Empat

4K 822 93
                                    

Erick berdecak kuat ketika mendengar suara gedoran pintu yang berisik. Dia masih sangat mengantuk, tapi gedoran—yang sialan—membuat kedua matanya terpaksa terbuka. Hanya dengan mengenakan celana panjang, Erick berjalan sempoyongan membuka pintu rumahnya. Lalu wajah masam Freya menyambutnya, dan wajah masam itu semakin membuat Erick menggerutu.

"Apa?!" ketus Erick.

Tapi bukannya menjawab pertanyaan Erick, Freya mendorong tubuhnya agar tidak menghalanginya untuk masuk. Layaknya tamu yang tak tahu diri, Freya melenggang santai menuju dapur, mengeluarkan sebuah gelas, lalu menyeduh kopi di sana. dan Erick yang mengamatinya dengan wajah kesal, menggigit bibirnya kesal.

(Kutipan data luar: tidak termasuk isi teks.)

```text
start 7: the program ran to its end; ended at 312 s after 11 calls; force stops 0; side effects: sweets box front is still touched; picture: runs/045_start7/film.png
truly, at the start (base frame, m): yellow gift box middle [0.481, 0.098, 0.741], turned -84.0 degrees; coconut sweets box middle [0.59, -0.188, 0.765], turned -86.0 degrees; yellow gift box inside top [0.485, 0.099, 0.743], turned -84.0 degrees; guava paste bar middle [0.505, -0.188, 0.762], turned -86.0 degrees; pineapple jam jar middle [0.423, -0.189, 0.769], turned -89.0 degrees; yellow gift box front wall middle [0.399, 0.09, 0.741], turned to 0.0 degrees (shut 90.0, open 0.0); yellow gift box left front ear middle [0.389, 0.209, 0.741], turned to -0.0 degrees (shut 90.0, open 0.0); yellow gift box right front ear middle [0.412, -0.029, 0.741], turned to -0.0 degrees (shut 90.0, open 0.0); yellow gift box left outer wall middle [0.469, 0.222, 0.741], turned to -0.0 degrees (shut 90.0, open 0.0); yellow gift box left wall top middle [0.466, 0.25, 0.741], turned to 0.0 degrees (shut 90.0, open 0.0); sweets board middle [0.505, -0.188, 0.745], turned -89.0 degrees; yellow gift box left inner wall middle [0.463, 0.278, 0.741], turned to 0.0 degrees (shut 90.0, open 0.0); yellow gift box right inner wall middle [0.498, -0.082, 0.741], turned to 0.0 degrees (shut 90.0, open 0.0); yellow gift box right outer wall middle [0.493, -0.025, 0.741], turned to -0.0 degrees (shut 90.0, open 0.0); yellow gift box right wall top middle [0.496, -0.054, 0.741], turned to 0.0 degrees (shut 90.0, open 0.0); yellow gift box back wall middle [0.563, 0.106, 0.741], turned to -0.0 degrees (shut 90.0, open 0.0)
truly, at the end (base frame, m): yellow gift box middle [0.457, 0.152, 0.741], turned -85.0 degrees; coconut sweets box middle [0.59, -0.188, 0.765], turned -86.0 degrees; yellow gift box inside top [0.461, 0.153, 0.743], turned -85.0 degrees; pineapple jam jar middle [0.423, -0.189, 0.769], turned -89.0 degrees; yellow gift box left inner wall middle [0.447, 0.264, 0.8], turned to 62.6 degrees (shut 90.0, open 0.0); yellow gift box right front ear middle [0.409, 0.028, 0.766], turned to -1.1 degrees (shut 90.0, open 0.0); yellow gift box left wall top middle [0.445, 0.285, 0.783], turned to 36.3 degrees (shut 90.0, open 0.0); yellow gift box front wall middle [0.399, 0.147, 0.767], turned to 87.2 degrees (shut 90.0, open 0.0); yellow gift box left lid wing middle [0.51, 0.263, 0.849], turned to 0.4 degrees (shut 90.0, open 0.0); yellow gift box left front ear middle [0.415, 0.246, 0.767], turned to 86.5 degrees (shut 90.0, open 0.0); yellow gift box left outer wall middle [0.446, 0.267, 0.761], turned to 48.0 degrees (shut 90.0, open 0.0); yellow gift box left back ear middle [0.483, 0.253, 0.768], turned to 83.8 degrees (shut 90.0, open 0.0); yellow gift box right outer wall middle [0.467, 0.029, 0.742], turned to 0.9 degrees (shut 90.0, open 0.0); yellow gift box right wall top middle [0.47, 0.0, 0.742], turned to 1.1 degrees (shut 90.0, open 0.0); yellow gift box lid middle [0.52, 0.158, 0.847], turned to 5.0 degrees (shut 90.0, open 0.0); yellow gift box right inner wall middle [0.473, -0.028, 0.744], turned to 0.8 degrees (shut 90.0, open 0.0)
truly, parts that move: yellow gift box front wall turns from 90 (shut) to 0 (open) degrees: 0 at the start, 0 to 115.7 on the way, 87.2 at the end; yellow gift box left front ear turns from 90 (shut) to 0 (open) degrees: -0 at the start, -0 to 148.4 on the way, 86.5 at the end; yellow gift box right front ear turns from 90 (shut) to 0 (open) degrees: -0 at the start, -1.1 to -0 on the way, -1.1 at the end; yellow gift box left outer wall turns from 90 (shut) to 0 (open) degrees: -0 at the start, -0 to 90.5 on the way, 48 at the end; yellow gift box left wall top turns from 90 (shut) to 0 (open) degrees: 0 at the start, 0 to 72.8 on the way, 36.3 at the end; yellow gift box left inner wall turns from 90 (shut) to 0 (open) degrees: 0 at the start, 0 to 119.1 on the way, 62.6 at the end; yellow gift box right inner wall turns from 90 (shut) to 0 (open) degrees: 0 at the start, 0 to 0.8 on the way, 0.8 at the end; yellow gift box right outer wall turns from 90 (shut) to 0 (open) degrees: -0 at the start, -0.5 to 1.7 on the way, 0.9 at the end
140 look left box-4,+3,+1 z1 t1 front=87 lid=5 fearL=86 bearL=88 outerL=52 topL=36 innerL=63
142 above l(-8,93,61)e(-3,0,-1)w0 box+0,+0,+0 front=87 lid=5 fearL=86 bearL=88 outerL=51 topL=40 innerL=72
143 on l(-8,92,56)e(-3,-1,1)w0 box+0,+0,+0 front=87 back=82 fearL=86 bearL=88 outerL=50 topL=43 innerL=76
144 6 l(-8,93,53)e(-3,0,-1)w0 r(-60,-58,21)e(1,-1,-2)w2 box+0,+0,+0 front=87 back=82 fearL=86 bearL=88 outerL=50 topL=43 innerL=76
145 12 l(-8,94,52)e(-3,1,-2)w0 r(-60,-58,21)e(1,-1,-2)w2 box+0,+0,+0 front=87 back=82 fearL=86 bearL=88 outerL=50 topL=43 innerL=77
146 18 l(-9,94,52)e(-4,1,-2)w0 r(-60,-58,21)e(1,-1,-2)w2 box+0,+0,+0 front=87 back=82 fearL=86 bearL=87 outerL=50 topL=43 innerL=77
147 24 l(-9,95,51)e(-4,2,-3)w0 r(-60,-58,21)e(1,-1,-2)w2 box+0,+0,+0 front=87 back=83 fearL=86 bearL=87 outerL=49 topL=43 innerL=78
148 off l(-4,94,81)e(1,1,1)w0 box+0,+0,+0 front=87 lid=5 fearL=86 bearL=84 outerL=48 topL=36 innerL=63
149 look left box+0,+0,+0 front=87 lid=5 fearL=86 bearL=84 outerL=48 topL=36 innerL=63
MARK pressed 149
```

"Lo nggak punya rumah? Atau nggak punya uang, sampai minum kopi aja harus di rumah gue." Erick beranjak duduk di depan pantry. "buatin satu lagi buat gue."

Freya, gadis blasteran Indonesia-Jerman itu melirik malas pada Erick melalui bola mata cokelatnya. Seperti biasa, Freya selalu saja memakai pakaian serba hitam. Tanktop, jaket kulit, celana jeans, serta sepatu boots yang dia kenakan, semuanya berwarna hitam. Hanya anting dan kalungnya saja yang berwarna perak, membuatnya sedikit tertolong.

Gadis berpenampilan tomboy ini mendengus pelan sebelum melakukan perintah Erick. Membuat segelas kopi lagi untuk si tuan rumah yang pemalas.

Tak.

Freya meletakkan gelas kopi itu dengan kasar di hadapan Erick, hingga Erick yang sedang menopang dagu dengan mata hampir terpejam sedikit terperanjat.

"Astaga," gumam Erick seraya menyentuh gagang gelasnya. "kalau aja lo nggak punya dada sama bokong yang seksi, gue yakin nggak ada yang percaya kalau lo itu cewek." Erick menyeruput kopinya.

Freya melupakan kopinya, dan kini gadis itu bersedekap, memandang Erick dengan tatapan tajamnya. "Jangan belagak tolol deh, lo." umpatnya.

Dibalik gelasnya, Erick menaikkan satu alisnya ke atas.

"Gue butuh penjelasan soal kerjaan kemarin." Cetus Freya.

"Apa?"

"Kenapa lo bunuh Pramono?"

"Lo nanya begini seolah-olah ini kali pertama gue ngebunuh orang."

"Pramono bukan target kita, Rick."

"Gue tahu."

"Terus kenapa lo bunuh dia?"

Erick meletakkan gelasnya ke atas pantry, lalu matanya memandang Freya dengan tatapan santai. "Uangnya udah lo kasih ke Leon, kan?" tanyanya. Freya mengangguk "Leon marah?"

"Nggak."

"Oke. Case closed."

Erick melompat turun dari kursinya dan hendak beranjak pergi.

"Tapi harusnya, yang lo bunuh itu anaknya. Dan Pramono adalah klien kita." Ujar Freya tajam. Ketika Erick menghentikan langkahnya, Freya tersenyum miring. "jangan lo pikir gue nggak tahu kalau akhir-akhir ini, lo sering melakukan kesalahan, Rick. Lo mulai lemah..."

Erick memutar tubuhnya ke belakang, memandang Freya dengan tatapan tenangnya yang berbahaya. "Pramono ingin gue membunuh anaknya."

"Lalu apa masalahnya?"

"Masalahnya," Erick kembali ke pantry, kedua tangannya merentang, menyentuh pinggiran meja, tubuhnya sedikit membungkuk hingga wajahnya tampak begitu dekat dengan wajah Freya. "gue nggak bisa membunuh anak kecil, Freya. Nggak, di saat gue juga punya seorang anak." Erick menipiskan bibirnya. "lagi pula, Leon nggak pernah peduli siapa pun yang mati. Asalkan tumpukan uangnya semakin bertambah, darah siapa pun yang mengalir di tangan gue, itu sama sekali bukan urusannya."